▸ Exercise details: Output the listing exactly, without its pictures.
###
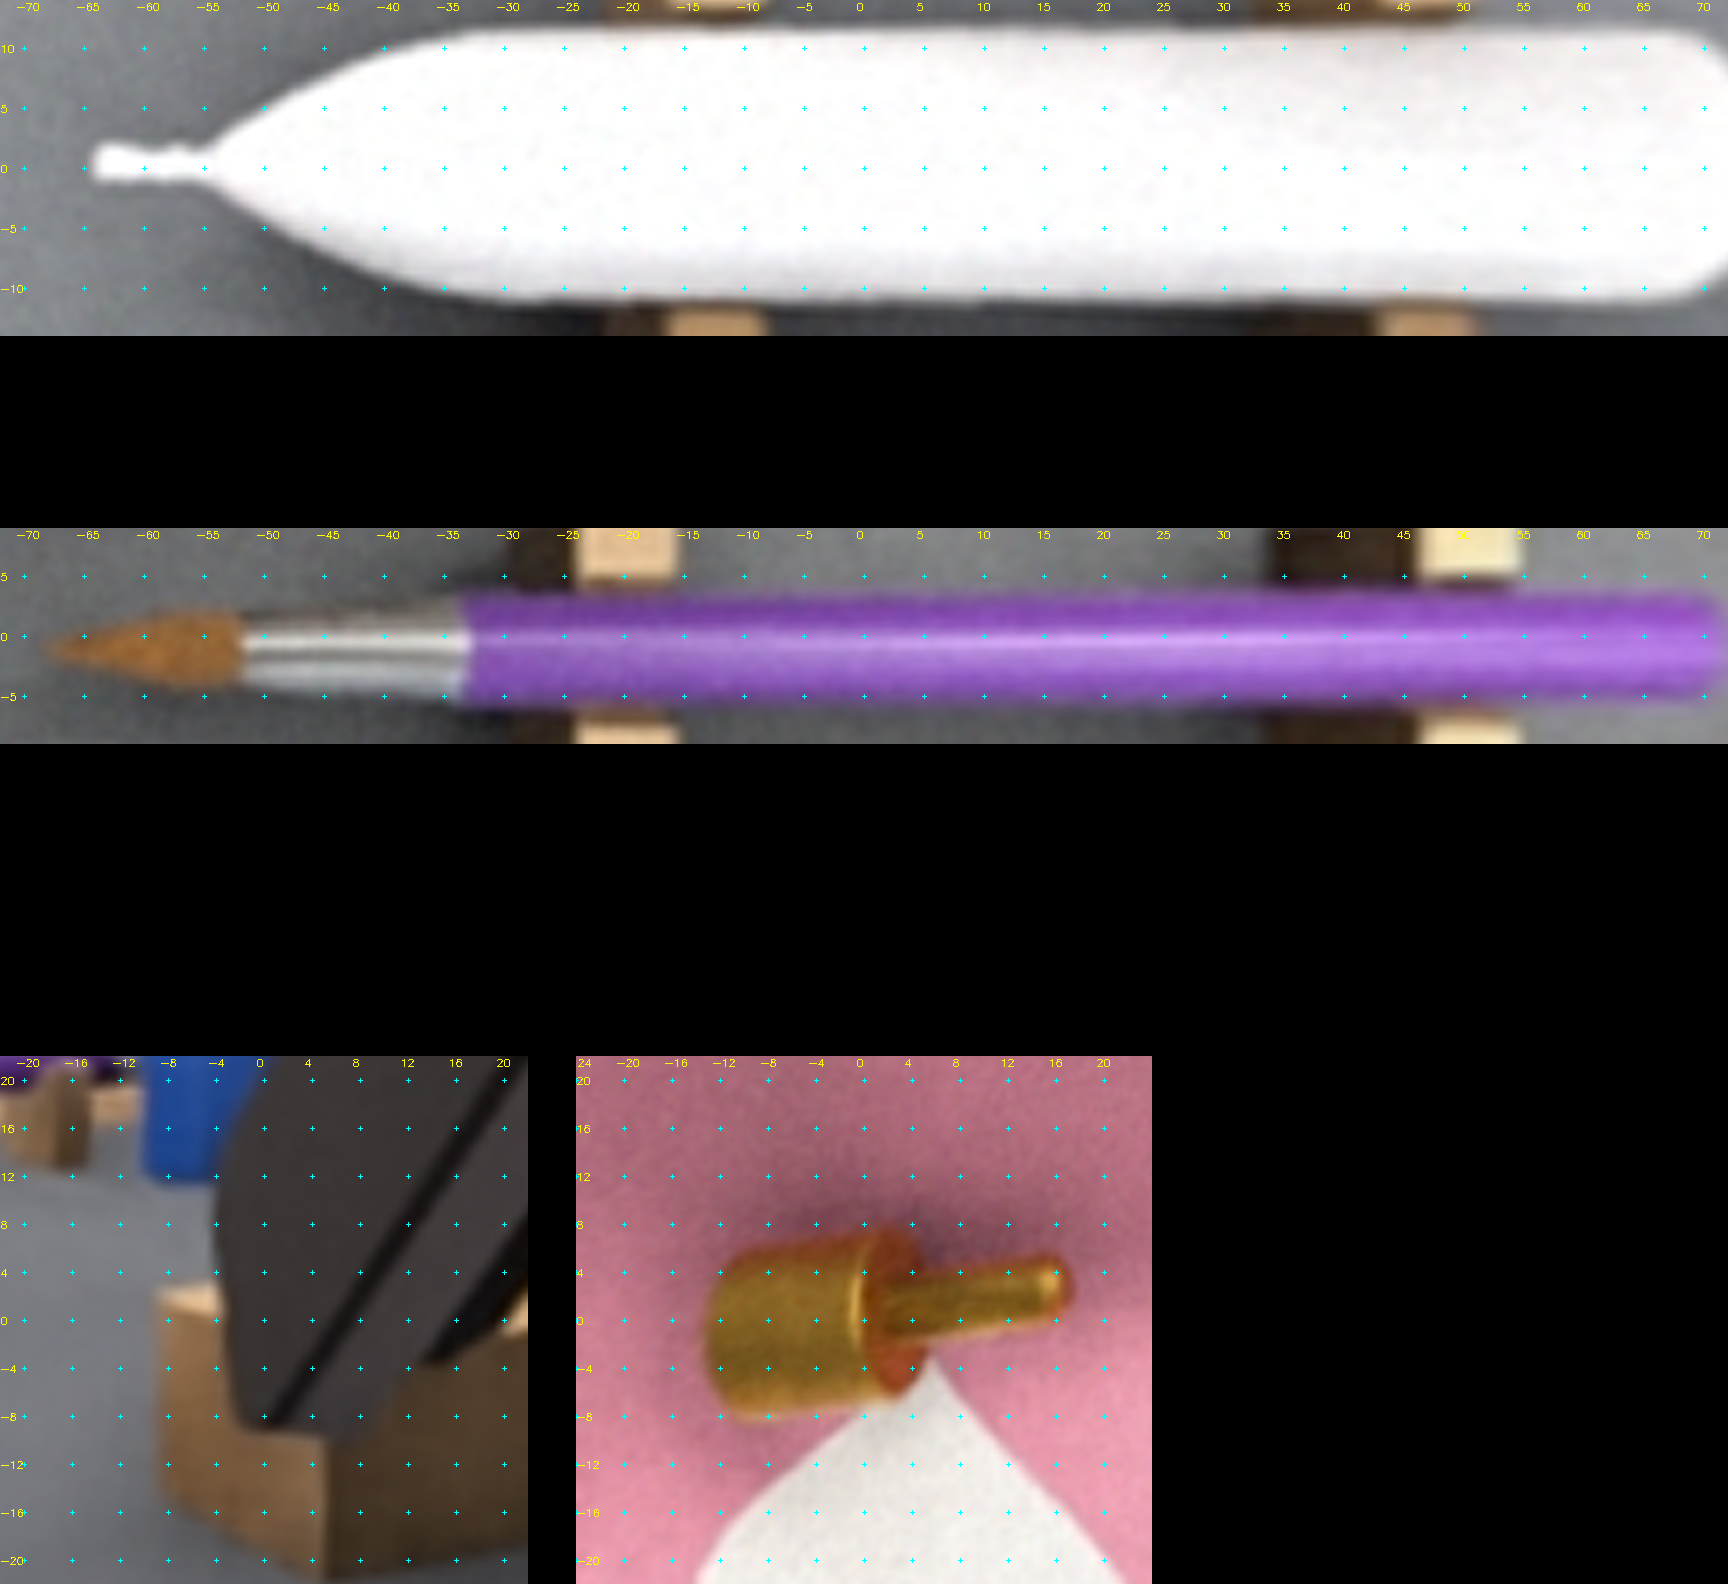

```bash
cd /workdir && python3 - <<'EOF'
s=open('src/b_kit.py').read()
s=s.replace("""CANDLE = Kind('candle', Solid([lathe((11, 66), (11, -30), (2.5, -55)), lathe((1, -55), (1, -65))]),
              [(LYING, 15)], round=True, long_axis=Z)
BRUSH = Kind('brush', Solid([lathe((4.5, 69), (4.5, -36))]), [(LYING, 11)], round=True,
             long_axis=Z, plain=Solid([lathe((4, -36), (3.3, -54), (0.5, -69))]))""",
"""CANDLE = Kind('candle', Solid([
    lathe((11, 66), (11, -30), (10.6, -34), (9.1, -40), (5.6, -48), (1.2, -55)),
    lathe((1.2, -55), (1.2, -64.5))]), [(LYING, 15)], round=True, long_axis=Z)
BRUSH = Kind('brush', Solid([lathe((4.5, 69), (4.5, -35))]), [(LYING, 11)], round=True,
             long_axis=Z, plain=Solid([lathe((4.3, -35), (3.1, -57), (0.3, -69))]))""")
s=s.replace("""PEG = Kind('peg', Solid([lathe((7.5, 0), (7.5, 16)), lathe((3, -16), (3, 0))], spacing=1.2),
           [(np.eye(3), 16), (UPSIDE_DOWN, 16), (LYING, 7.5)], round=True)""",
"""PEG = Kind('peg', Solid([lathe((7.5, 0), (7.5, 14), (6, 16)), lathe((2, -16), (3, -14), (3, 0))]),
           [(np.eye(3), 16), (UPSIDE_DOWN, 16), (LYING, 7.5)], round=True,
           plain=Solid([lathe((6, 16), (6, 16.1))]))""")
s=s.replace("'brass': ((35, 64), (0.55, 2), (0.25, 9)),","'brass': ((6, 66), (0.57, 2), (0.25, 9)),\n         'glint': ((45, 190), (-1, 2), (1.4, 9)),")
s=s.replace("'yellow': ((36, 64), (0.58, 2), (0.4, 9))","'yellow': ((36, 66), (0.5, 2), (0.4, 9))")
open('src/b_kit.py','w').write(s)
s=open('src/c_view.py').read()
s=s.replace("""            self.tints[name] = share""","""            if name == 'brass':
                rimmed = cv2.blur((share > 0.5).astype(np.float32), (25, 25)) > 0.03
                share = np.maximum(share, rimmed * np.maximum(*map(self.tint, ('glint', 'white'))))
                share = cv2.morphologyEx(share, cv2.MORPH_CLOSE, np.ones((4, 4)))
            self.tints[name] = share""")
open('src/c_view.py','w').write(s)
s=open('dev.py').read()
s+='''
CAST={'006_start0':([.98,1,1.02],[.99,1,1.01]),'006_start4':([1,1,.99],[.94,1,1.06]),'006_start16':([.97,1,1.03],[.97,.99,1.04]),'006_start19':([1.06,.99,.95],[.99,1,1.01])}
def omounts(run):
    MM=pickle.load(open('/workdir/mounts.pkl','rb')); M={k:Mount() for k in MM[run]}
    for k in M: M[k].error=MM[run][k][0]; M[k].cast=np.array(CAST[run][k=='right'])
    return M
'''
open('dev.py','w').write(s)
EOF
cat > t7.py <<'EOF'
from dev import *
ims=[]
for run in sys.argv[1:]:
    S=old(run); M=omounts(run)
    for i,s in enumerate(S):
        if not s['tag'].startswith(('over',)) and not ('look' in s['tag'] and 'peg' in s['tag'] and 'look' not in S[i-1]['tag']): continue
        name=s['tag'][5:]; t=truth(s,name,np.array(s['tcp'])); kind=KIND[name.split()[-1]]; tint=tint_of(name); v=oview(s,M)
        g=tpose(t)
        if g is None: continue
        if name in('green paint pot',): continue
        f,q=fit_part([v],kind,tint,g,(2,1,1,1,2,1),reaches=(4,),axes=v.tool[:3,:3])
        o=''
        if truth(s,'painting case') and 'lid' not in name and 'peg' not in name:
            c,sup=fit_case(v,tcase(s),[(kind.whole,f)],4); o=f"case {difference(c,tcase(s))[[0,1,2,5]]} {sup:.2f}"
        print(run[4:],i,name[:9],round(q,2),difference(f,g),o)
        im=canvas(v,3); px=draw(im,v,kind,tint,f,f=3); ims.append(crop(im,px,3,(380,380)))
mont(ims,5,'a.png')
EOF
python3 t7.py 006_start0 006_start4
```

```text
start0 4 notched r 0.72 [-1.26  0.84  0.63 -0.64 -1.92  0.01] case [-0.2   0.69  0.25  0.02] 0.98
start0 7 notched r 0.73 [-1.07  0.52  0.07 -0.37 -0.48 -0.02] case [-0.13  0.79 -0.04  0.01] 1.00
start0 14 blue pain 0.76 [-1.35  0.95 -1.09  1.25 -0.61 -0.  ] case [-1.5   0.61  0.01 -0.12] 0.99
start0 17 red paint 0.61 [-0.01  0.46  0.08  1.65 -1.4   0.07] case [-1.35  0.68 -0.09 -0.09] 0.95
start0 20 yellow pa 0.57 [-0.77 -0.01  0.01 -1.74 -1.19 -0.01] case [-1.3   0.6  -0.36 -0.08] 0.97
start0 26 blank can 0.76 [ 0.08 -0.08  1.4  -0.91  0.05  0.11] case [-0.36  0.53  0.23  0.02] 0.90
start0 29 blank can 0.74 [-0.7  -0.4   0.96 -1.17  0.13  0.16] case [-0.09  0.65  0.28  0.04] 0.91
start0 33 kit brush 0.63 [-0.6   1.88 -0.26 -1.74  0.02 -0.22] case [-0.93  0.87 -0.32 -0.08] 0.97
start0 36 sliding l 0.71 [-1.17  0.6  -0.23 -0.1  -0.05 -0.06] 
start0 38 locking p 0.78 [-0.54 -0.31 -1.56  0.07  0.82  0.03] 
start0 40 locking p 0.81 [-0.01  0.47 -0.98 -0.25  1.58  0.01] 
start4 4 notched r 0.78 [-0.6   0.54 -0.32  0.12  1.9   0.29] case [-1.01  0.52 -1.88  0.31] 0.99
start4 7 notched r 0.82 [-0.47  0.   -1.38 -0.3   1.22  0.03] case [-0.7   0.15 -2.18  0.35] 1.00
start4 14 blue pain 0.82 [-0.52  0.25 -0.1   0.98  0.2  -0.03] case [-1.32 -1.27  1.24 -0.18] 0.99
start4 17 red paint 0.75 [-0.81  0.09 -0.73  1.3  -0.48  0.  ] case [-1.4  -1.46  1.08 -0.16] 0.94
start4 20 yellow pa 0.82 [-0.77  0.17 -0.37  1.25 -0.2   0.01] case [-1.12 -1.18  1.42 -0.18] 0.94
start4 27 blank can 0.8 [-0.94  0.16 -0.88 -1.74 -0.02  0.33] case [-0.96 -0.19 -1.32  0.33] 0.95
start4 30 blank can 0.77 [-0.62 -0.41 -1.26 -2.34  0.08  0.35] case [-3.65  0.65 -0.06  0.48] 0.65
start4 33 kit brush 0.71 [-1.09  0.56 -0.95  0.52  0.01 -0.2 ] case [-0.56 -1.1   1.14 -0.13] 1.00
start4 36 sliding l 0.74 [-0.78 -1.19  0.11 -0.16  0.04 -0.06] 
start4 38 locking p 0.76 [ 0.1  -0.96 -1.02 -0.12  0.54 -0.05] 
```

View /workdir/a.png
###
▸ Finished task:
```bash
cd /workdir && python3 - <<'EOF'
s=open('src/b_kit.py').read()
s=s.replace("""CANDLE = Kind('candle', Solid([lathe((11, 66), (11, -30), (2.5, -55)), lathe((1, -55), (1, -65))]),
              [(LYING, 15)], round=True, long_axis=Z)
BRUSH = Kind('brush', Solid([lathe((4.5, 69), (4.5, -36))]), [(LYING, 11)], round=True,
             long_axis=Z, plain=Solid([lathe((4, -36), (3.3, -54), (0.5, -69))]))""",
"""CANDLE = Kind('candle', Solid([
    lathe((11, 66), (11, -30), (10.6, -34), (9.1, -40), (5.6, -48), (1.2, -55)),
    lathe((1.2, -55), (1.2, -64.5))]), [(LYING, 15)], round=True, long_axis=Z)
BRUSH = Kind('brush', Solid([lathe((4.5, 69), (4.5, -35))]), [(LYING, 11)], round=True,
             long_axis=Z, plain=Solid([lathe((4.3, -35), (3.1, -57), (0.3, -69))]))""")
s=s.replace("""PEG = Kind('peg', Solid([lathe((7.5, 0), (7.5, 16)), lathe((3, -16), (3, 0))], spacing=1.2),
           [(np.eye(3), 16), (UPSIDE_DOWN, 16), (LYING, 7.5)], round=True)""",
"""PEG = Kind('peg', Solid([lathe((7.5, 0), (7.5, 14), (6, 16)), lathe((2, -16), (3, -14), (3, 0))]),
           [(np.eye(3), 16), (UPSIDE_DOWN, 16), (LYING, 7.5)], round=True,
           plain=Solid([lathe((6, 16), (6, 16.1))]))""")
s=s.replace("'brass': ((35, 64), (0.55, 2), (0.25, 9)),","'brass': ((6, 66), (0.57, 2), (0.25, 9)),\n         'glint': ((45, 190), (-1, 2), (1.4, 9)),")
s=s.replace("'yellow': ((36, 64), (0.58, 2), (0.4, 9))","'yellow': ((36, 66), (0.5, 2), (0.4, 9))")
open('src/b_kit.py','w').write(s)
s=open('src/c_view.py').read()
s=s.replace("""            self.tints[name] = share""","""            if name == 'brass':
                rimmed = cv2.blur((share > 0.5).astype(np.float32), (25, 25)) > 0.03
                share = np.maximum(share, rimmed * np.maximum(*map(self.tint, ('glint', 'white'))))
                share = cv2.morphologyEx(share, cv2.MORPH_CLOSE, np.ones((4, 4)))
            self.tints[name] = share""")
open('src/c_view.py','w').write(s)
s=open('dev.py').read()
s+='''
CAST={'006_start0':([.98,1,1.02],[.99,1,1.01]),'006_start4':([1,1,.99],[.94,1,1.06]),'006_start16':([.97,1,1.03],[.97,.99,1.04]),'006_start19':([1.06,.99,.95],[.99,1,1.01])}
def omounts(run):
    MM=pickle.load(open('/workdir/mounts.pkl','rb')); M={k:Mount() for k in MM[run]}
    for k in M: M[k].error=MM[run][k][0]; M[k].cast=np.array(CAST[run][k=='right'])
    return M
'''
open('dev.py','w').write(s)
EOF
cat > t7.py <<'EOF'
from dev import *
ims=[]
for run in sys.argv[1:]:
    S=old(run); M=omounts(run)
    for i,s in enumerate(S):
        if not s['tag'].startswith(('over',)) and not ('look' in s['tag'] and 'peg' in s['tag'] and 'look' not in S[i-1]['tag']): continue
        name=s['tag'][5:]; t=truth(s,name,np.array(s['tcp'])); kind=KIND[name.split()[-1]]; tint=tint_of(name); v=oview(s,M)
        g=tpose(t)
        if g is None: continue
        if name in('green paint pot',): continue
        f,q=fit_part([v],kind,tint,g,(2,1,1,1,2,1),reaches=(4,),axes=v.tool[:3,:3])
        o=''
        if truth(s,'painting case') and 'lid' not in name and 'peg' not in name:
            c,sup=fit_case(v,tcase(s),[(kind.whole,f)],4); o=f"case {difference(c,tcase(s))[[0,1,2,5]]} {sup:.2f}"
        print(run[4:],i,name[:9],round(q,2),difference(f,g),o)
        im=canvas(v,3); px=draw(im,v,kind,tint,f,f=3); ims.append(crop(im,px,3,(380,380)))
mont(ims,5,'a.png')
EOF
python3 t7.py 006_start0 006_start4
```

```text
start0 4 notched r 0.72 [-1.26  0.84  0.63 -0.64 -1.92  0.01] case [-0.2   0.69  0.25  0.02] 0.98
start0 7 notched r 0.73 [-1.07  0.52  0.07 -0.37 -0.48 -0.02] case [-0.13  0.79 -0.04  0.01] 1.00
start0 14 blue pain 0.76 [-1.35  0.95 -1.09  1.25 -0.61 -0.  ] case [-1.5   0.61  0.01 -0.12] 0.99
start0 17 red paint 0.61 [-0.01  0.46  0.08  1.65 -1.4   0.07] case [-1.35  0.68 -0.09 -0.09] 0.95
start0 20 yellow pa 0.57 [-0.77 -0.01  0.01 -1.74 -1.19 -0.01] case [-1.3   0.6  -0.36 -0.08] 0.97
start0 26 blank can 0.76 [ 0.08 -0.08  1.4  -0.91  0.05  0.11] case [-0.36  0.53  0.23  0.02] 0.90
start0 29 blank can 0.74 [-0.7  -0.4   0.96 -1.17  0.13  0.16] case [-0.09  0.65  0.28  0.04] 0.91
start0 33 kit brush 0.63 [-0.6   1.88 -0.26 -1.74  0.02 -0.22] case [-0.93  0.87 -0.32 -0.08] 0.97
start0 36 sliding l 0.71 [-1.17  0.6  -0.23 -0.1  -0.05 -0.06] 
start0 38 locking p 0.78 [-0.54 -0.31 -1.56  0.07  0.82  0.03] 
start0 40 locking p 0.81 [-0.01  0.47 -0.98 -0.25  1.58  0.01] 
start4 4 notched r 0.78 [-0.6   0.54 -0.32  0.12  1.9   0.29] case [-1.01  0.52 -1.88  0.31] 0.99
start4 7 notched r 0.82 [-0.47  0.   -1.38 -0.3   1.22  0.03] case [-0.7   0.15 -2.18  0.35] 1.00
start4 14 blue pain 0.82 [-0.52  0.25 -0.1   0.98  0.2  -0.03] case [-1.32 -1.27  1.24 -0.18] 0.99
start4 17 red paint 0.75 [-0.81  0.09 -0.73  1.3  -0.48  0.  ] case [-1.4  -1.46  1.08 -0.16] 0.94
start4 20 yellow pa 0.82 [-0.77  0.17 -0.37  1.25 -0.2   0.01] case [-1.12 -1.18  1.42 -0.18] 0.94
start4 27 blank can 0.8 [-0.94  0.16 -0.88 -1.74 -0.02  0.33] case [-0.96 -0.19 -1.32  0.33] 0.95
start4 30 blank can 0.77 [-0.62 -0.41 -1.26 -2.34  0.08  0.35] case [-3.65  0.65 -0.06  0.48] 0.65
start4 33 kit brush 0.71 [-1.09  0.56 -0.95  0.52  0.01 -0.2 ] case [-0.56 -1.1   1.14 -0.13] 1.00
start4 36 sliding l 0.74 [-0.78 -1.19  0.11 -0.16  0.04 -0.06] 
start4 38 locking p 0.76 [ 0.1  -0.96 -1.02 -0.12  0.54 -0.05] 
```

View /workdir/a.png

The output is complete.